No sé cuánto tiempo había pasado desde que Pam había entrado en la sala de operaciones,  cuando sentí que alguien me apretaba el hombro. Como era mi brazo derecho, pegué un respingo de dolor y me di vuelta inmediatamente. Y la persona que estaba frente a mí, solo consiguió que perdiera la poca compostura que había logrado mantener. Era mi cuñado y su expresión de profunda tristeza era el fiel reflejo de la mía.

—¡Owen!

Nos abrazamos en ese mismo instante, compartiendo el peso de la carga que llevábamos. Mi rostro se hundió en su pecho y recibí con gusto y angustia la calidez familiar que él representaba. El escalofrío recorrió mi columna vertebral al percibir la gran diferencia de temperaturas.

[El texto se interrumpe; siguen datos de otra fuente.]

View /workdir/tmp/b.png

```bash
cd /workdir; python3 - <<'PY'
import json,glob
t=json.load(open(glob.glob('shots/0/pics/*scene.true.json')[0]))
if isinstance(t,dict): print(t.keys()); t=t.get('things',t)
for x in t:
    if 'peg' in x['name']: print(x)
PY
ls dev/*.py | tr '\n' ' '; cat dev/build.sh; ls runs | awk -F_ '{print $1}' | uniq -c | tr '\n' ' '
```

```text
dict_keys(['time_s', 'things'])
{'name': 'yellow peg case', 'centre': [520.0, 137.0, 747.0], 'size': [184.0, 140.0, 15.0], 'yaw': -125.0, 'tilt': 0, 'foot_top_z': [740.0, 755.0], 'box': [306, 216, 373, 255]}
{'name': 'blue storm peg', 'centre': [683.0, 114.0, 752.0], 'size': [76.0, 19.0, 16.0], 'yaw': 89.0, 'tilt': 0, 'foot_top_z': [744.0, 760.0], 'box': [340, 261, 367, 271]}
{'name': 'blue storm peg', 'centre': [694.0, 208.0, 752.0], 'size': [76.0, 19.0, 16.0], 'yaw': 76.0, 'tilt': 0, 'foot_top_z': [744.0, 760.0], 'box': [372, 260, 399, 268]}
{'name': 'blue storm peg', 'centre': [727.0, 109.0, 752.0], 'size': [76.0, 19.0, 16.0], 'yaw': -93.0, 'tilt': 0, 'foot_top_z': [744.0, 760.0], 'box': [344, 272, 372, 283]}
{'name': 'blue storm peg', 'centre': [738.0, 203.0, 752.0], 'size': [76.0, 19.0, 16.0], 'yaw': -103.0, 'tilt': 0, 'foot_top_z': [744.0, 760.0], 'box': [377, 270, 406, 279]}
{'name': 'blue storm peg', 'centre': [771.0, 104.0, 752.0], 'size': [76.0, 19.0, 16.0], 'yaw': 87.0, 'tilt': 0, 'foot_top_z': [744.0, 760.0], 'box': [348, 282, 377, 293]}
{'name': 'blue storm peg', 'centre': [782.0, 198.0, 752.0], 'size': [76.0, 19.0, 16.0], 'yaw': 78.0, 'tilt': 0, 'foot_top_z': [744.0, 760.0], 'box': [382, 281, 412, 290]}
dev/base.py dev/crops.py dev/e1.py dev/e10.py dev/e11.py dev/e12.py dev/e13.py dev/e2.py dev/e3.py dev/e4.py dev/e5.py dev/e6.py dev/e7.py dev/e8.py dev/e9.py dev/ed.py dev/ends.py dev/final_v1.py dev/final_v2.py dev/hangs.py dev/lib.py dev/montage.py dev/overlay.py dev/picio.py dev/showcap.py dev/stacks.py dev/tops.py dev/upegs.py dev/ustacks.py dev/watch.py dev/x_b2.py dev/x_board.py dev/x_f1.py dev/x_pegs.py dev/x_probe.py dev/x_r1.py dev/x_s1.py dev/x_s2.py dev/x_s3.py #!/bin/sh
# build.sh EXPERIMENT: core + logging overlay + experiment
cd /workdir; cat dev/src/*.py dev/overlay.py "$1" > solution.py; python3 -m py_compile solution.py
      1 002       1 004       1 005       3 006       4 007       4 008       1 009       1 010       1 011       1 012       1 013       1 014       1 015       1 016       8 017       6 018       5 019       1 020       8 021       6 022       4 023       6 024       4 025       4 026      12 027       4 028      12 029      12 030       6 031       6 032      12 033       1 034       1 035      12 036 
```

—Estás helada, Amy —terció con desaprobación al despegarse un poco de mí. Frotó un poco mi espalda para darme calor con la fricción, pero era lo mismo que nada—. Y pálida.

—Lo sé —asentí, con la cabeza gacha. No me sentía digna ni de mirarlo a los ojos.

—Ames —su voz dulce era un tierno susurro que acariciaba mi alma.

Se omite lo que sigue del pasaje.